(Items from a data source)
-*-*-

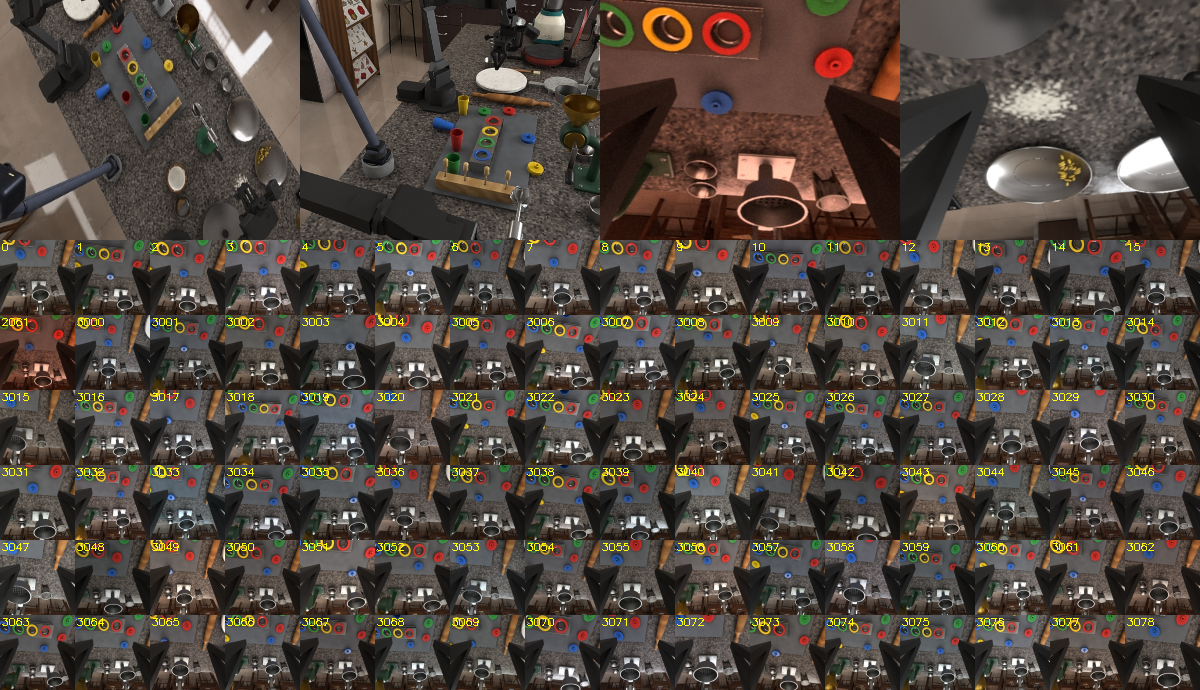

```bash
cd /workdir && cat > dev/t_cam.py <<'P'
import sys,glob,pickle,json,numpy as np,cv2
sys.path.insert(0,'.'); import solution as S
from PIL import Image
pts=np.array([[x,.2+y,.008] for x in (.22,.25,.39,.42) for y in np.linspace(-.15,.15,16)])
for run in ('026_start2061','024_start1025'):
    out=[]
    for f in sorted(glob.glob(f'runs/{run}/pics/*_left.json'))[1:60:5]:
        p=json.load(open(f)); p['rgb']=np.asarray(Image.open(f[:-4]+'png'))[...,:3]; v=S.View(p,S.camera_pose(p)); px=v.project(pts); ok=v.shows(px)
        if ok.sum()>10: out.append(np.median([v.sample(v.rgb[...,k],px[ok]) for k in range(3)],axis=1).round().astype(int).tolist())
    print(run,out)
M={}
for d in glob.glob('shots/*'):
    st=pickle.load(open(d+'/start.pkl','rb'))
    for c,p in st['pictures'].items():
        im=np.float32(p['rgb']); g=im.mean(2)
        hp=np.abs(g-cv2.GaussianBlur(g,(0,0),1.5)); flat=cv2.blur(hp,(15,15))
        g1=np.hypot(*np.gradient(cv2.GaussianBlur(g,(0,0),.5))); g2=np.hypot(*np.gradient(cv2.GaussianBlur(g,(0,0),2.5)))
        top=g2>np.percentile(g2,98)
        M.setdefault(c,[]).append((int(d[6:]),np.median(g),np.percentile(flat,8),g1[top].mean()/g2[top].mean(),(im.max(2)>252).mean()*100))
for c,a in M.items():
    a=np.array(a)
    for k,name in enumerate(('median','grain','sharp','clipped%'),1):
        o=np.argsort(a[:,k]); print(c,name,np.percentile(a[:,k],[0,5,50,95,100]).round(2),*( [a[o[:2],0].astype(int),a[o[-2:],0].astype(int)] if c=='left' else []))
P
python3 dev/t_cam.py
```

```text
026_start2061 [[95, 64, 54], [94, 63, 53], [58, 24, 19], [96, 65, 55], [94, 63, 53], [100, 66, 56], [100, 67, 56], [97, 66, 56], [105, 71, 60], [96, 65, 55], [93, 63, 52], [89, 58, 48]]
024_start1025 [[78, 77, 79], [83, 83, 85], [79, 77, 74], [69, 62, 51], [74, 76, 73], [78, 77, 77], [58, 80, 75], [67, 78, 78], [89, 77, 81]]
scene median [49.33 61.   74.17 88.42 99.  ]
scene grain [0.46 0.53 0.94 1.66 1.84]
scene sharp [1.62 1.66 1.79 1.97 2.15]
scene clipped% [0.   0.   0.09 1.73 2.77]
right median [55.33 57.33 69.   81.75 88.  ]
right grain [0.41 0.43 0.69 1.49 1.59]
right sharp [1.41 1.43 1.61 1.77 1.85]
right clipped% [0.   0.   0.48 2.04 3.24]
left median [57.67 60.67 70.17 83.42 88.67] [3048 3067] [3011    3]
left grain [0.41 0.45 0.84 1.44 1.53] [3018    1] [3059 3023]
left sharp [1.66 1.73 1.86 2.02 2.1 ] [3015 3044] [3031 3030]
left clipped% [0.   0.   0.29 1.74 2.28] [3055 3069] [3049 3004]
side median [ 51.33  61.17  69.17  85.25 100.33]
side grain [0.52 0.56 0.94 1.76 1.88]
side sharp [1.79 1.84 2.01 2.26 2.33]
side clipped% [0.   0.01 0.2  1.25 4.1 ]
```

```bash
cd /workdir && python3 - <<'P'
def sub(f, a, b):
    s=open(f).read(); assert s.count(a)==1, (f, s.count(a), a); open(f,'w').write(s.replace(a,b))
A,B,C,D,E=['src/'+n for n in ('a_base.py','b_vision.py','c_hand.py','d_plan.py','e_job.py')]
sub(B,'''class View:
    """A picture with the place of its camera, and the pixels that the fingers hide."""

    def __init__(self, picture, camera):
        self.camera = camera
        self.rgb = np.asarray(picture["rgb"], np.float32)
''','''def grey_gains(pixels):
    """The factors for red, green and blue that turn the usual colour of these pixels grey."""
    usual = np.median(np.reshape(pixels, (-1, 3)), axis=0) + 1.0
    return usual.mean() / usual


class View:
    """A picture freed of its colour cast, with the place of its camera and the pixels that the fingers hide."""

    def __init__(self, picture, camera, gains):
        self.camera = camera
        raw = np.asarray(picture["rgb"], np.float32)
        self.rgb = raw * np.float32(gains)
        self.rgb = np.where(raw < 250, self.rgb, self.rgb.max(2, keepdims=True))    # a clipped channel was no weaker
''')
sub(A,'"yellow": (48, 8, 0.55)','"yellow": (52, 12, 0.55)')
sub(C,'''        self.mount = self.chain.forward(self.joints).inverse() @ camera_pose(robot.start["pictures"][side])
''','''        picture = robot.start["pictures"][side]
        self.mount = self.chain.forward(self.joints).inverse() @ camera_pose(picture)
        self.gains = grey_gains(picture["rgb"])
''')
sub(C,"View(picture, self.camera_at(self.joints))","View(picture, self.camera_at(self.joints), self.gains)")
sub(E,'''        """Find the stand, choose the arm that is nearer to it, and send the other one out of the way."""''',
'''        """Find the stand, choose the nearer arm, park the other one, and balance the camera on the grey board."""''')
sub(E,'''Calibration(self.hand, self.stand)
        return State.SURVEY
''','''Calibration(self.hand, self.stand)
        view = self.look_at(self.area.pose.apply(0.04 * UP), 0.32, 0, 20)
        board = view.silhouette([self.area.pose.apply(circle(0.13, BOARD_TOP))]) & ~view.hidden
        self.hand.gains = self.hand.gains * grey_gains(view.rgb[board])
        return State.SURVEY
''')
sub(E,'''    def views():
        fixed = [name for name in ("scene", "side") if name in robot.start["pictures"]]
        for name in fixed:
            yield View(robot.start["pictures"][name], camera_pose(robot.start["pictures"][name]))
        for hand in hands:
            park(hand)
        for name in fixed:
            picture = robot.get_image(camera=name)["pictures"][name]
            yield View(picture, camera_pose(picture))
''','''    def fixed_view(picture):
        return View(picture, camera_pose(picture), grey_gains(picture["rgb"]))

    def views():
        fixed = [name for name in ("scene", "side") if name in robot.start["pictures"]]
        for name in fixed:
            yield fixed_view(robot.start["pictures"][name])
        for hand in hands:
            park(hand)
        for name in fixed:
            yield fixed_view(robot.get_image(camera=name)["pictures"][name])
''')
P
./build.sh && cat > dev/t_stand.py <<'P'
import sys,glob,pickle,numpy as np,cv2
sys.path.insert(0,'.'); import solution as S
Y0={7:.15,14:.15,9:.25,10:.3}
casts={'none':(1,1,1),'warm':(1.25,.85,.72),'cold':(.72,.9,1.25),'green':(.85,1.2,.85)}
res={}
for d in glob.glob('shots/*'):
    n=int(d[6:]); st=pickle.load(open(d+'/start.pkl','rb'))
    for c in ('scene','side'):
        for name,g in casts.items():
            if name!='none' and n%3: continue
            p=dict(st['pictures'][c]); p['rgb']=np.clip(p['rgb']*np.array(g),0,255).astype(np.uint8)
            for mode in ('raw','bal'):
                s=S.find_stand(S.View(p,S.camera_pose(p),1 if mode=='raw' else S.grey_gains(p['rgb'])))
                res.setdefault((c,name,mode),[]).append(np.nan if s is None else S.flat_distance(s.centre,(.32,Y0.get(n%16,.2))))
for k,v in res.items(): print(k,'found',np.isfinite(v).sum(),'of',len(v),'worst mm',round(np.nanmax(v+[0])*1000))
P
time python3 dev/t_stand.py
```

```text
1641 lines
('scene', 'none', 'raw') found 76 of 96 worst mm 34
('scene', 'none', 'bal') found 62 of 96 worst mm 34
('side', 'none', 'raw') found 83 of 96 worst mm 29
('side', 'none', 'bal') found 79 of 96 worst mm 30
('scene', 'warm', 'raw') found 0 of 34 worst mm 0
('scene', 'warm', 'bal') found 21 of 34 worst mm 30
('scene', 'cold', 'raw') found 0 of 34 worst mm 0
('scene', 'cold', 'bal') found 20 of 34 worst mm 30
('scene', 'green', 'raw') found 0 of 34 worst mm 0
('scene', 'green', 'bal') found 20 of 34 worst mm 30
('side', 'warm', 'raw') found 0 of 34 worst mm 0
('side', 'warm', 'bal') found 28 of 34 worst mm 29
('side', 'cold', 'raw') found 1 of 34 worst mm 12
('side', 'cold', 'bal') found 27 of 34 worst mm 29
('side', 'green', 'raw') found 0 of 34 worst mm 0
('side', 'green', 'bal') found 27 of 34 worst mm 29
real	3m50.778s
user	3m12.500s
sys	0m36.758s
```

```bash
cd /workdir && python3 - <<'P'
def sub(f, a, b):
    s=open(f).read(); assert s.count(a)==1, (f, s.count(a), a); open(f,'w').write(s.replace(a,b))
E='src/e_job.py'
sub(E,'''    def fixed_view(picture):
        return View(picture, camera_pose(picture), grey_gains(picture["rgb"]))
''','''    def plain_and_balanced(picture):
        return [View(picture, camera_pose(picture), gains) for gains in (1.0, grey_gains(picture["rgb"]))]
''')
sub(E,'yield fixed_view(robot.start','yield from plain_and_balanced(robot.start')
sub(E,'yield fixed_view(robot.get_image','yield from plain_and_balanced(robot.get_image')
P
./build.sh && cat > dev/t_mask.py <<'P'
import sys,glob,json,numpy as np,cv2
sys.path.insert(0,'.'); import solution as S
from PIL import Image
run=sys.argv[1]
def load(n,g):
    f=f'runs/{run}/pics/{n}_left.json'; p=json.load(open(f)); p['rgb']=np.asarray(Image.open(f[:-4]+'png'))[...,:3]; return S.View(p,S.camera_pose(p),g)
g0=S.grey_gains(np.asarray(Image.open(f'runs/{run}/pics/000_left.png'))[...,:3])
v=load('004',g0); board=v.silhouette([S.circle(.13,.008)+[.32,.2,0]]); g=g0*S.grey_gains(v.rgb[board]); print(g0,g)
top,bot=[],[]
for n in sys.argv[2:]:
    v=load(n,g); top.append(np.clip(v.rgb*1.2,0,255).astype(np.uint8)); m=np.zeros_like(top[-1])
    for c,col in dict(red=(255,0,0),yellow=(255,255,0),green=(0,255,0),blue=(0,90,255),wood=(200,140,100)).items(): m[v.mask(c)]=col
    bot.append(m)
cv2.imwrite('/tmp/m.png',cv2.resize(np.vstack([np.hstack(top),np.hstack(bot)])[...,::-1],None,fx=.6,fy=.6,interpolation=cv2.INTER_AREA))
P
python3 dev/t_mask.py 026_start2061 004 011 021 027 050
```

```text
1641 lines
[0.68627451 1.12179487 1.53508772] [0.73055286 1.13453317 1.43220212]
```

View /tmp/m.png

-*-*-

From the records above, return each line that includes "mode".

            for mode in ('raw','bal'):
                s=S.find_stand(S.View(p,S.camera_pose(p),1 if mode=='raw' else S.grey_gains(p['rgb'])))
                res.setdefault((c,name,mode),[]).append(np.nan if s is None else S.flat_distance(s.centre,(.32,Y0.get(n%16,.2))))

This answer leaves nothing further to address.